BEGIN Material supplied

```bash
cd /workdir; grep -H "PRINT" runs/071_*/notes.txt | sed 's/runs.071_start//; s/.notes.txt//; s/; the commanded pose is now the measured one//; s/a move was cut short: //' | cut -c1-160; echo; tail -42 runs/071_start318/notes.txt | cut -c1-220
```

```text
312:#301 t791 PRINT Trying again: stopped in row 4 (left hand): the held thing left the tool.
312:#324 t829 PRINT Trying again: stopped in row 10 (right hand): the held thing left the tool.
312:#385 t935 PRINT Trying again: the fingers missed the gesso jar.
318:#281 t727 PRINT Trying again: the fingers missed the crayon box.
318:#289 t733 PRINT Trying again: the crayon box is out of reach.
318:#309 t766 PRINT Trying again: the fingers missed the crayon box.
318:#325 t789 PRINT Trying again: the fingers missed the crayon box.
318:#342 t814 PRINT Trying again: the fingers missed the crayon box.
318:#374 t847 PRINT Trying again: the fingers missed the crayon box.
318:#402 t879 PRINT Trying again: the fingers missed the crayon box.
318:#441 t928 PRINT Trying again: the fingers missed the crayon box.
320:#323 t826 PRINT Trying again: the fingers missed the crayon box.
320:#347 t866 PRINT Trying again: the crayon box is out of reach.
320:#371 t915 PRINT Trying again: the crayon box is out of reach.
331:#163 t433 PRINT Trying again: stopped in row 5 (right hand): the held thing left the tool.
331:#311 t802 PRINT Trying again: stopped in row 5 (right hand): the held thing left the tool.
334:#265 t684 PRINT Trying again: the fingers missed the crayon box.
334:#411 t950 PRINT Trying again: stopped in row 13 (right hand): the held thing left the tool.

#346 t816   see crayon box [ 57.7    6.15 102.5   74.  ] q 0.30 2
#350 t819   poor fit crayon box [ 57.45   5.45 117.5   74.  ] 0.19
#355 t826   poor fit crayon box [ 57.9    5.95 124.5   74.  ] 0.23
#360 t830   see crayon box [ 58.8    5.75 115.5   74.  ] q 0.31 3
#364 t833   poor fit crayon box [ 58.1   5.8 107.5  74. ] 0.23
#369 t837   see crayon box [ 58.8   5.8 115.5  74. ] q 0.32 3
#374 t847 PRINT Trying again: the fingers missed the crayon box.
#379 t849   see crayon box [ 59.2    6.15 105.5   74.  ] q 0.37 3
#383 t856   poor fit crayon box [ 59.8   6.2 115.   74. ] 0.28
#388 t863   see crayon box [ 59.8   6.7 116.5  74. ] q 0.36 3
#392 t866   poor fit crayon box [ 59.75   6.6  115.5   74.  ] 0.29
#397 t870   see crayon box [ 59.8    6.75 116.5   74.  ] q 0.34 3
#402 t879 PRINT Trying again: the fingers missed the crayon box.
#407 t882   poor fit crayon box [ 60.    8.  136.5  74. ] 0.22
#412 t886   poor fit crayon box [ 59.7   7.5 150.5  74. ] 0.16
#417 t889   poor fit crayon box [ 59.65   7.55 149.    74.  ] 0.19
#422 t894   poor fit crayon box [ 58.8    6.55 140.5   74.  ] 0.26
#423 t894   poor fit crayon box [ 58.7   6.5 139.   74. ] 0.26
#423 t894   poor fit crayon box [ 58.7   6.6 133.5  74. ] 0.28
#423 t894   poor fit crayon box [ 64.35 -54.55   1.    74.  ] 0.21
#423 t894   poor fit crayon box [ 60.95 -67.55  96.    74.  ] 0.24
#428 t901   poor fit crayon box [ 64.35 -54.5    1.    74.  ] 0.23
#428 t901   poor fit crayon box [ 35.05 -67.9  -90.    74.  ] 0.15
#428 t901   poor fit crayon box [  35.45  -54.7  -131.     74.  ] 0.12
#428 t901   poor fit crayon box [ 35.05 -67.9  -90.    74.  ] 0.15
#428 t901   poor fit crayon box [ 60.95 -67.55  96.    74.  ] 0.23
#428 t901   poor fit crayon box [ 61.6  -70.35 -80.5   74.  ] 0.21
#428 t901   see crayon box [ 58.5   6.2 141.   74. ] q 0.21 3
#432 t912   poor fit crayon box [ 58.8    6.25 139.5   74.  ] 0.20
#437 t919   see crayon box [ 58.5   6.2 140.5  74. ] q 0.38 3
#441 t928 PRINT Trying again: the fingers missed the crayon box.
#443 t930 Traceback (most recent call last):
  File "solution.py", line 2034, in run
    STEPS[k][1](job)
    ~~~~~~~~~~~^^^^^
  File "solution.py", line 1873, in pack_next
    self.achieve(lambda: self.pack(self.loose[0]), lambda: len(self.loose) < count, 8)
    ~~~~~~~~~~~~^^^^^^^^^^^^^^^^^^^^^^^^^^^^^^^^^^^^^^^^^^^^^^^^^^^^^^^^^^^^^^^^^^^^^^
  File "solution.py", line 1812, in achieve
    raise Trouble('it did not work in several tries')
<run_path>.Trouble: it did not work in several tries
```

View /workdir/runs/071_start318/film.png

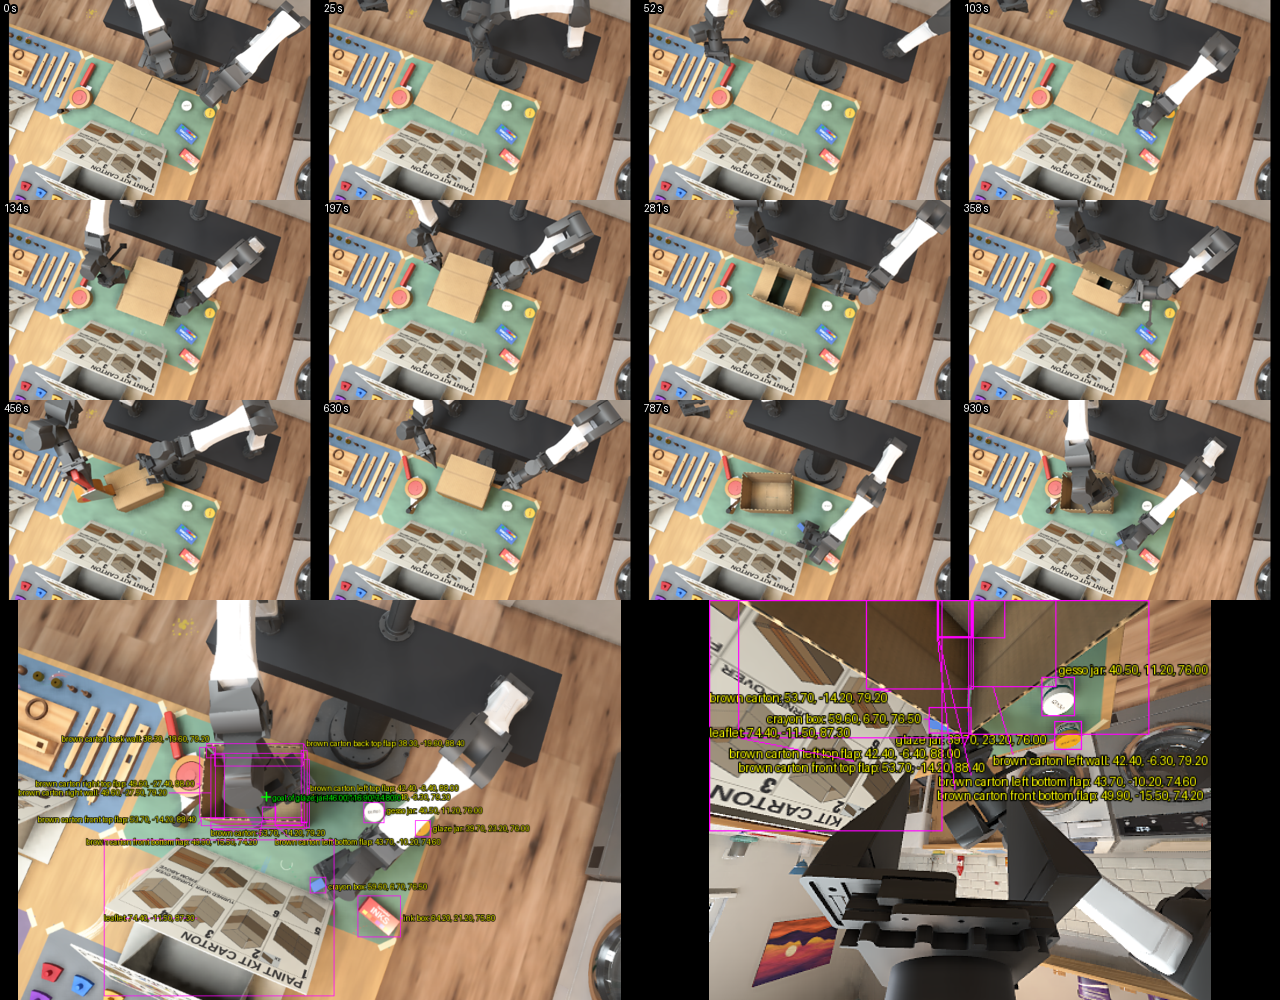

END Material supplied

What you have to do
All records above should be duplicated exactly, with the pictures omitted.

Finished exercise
```bash
cd /workdir; grep -H "PRINT" runs/071_*/notes.txt | sed 's/runs.071_start//; s/.notes.txt//; s/; the commanded pose is now the measured one//; s/a move was cut short: //' | cut -c1-160; echo; tail -42 runs/071_start318/notes.txt | cut -c1-220
```

```text
312:#301 t791 PRINT Trying again: stopped in row 4 (left hand): the held thing left the tool.
312:#324 t829 PRINT Trying again: stopped in row 10 (right hand): the held thing left the tool.
312:#385 t935 PRINT Trying again: the fingers missed the gesso jar.
318:#281 t727 PRINT Trying again: the fingers missed the crayon box.
318:#289 t733 PRINT Trying again: the crayon box is out of reach.
318:#309 t766 PRINT Trying again: the fingers missed the crayon box.
318:#325 t789 PRINT Trying again: the fingers missed the crayon box.
318:#342 t814 PRINT Trying again: the fingers missed the crayon box.
318:#374 t847 PRINT Trying again: the fingers missed the crayon box.
318:#402 t879 PRINT Trying again: the fingers missed the crayon box.
318:#441 t928 PRINT Trying again: the fingers missed the crayon box.
320:#323 t826 PRINT Trying again: the fingers missed the crayon box.
320:#347 t866 PRINT Trying again: the crayon box is out of reach.
320:#371 t915 PRINT Trying again: the crayon box is out of reach.
331:#163 t433 PRINT Trying again: stopped in row 5 (right hand): the held thing left the tool.
331:#311 t802 PRINT Trying again: stopped in row 5 (right hand): the held thing left the tool.
334:#265 t684 PRINT Trying again: the fingers missed the crayon box.
334:#411 t950 PRINT Trying again: stopped in row 13 (right hand): the held thing left the tool.

#346 t816   see crayon box [ 57.7    6.15 102.5   74.  ] q 0.30 2
#350 t819   poor fit crayon box [ 57.45   5.45 117.5   74.  ] 0.19
#355 t826   poor fit crayon box [ 57.9    5.95 124.5   74.  ] 0.23
#360 t830   see crayon box [ 58.8    5.75 115.5   74.  ] q 0.31 3
#364 t833   poor fit crayon box [ 58.1   5.8 107.5  74. ] 0.23
#369 t837   see crayon box [ 58.8   5.8 115.5  74. ] q 0.32 3
#374 t847 PRINT Trying again: the fingers missed the crayon box.
#379 t849   see crayon box [ 59.2    6.15 105.5   74.  ] q 0.37 3
#383 t856   poor fit crayon box [ 59.8   6.2 115.   74. ] 0.28
#388 t863   see crayon box [ 59.8   6.7 116.5  74. ] q 0.36 3
#392 t866   poor fit crayon box [ 59.75   6.6  115.5   74.  ] 0.29
#397 t870   see crayon box [ 59.8    6.75 116.5   74.  ] q 0.34 3
#402 t879 PRINT Trying again: the fingers missed the crayon box.
#407 t882   poor fit crayon box [ 60.    8.  136.5  74. ] 0.22
#412 t886   poor fit crayon box [ 59.7   7.5 150.5  74. ] 0.16
#417 t889   poor fit crayon box [ 59.65   7.55 149.    74.  ] 0.19
#422 t894   poor fit crayon box [ 58.8    6.55 140.5   74.  ] 0.26
#423 t894   poor fit crayon box [ 58.7   6.5 139.   74. ] 0.26
#423 t894   poor fit crayon box [ 58.7   6.6 133.5  74. ] 0.28
#423 t894   poor fit crayon box [ 64.35 -54.55   1.    74.  ] 0.21
#423 t894   poor fit crayon box [ 60.95 -67.55  96.    74.  ] 0.24
#428 t901   poor fit crayon box [ 64.35 -54.5    1.    74.  ] 0.23
#428 t901   poor fit crayon box [ 35.05 -67.9  -90.    74.  ] 0.15
#428 t901   poor fit crayon box [  35.45  -54.7  -131.     74.  ] 0.12
#428 t901   poor fit crayon box [ 35.05 -67.9  -90.    74.  ] 0.15
#428 t901   poor fit crayon box [ 60.95 -67.55  96.    74.  ] 0.23
#428 t901   poor fit crayon box [ 61.6  -70.35 -80.5   74.  ] 0.21
#428 t901   see crayon box [ 58.5   6.2 141.   74. ] q 0.21 3
#432 t912   poor fit crayon box [ 58.8    6.25 139.5   74.  ] 0.20
#437 t919   see crayon box [ 58.5   6.2 140.5  74. ] q 0.38 3
#441 t928 PRINT Trying again: the fingers missed the crayon box.
#443 t930 Traceback (most recent call last):
  File "solution.py", line 2034, in run
    STEPS[k][1](job)
    ~~~~~~~~~~~^^^^^
  File "solution.py", line 1873, in pack_next
    self.achieve(lambda: self.pack(self.loose[0]), lambda: len(self.loose) < count, 8)
    ~~~~~~~~~~~~^^^^^^^^^^^^^^^^^^^^^^^^^^^^^^^^^^^^^^^^^^^^^^^^^^^^^^^^^^^^^^^^^^^^^^
  File "solution.py", line 1812, in achieve
    raise Trouble('it did not work in several tries')
<run_path>.Trouble: it did not work in several tries
```

View /workdir/runs/071_start318/film.png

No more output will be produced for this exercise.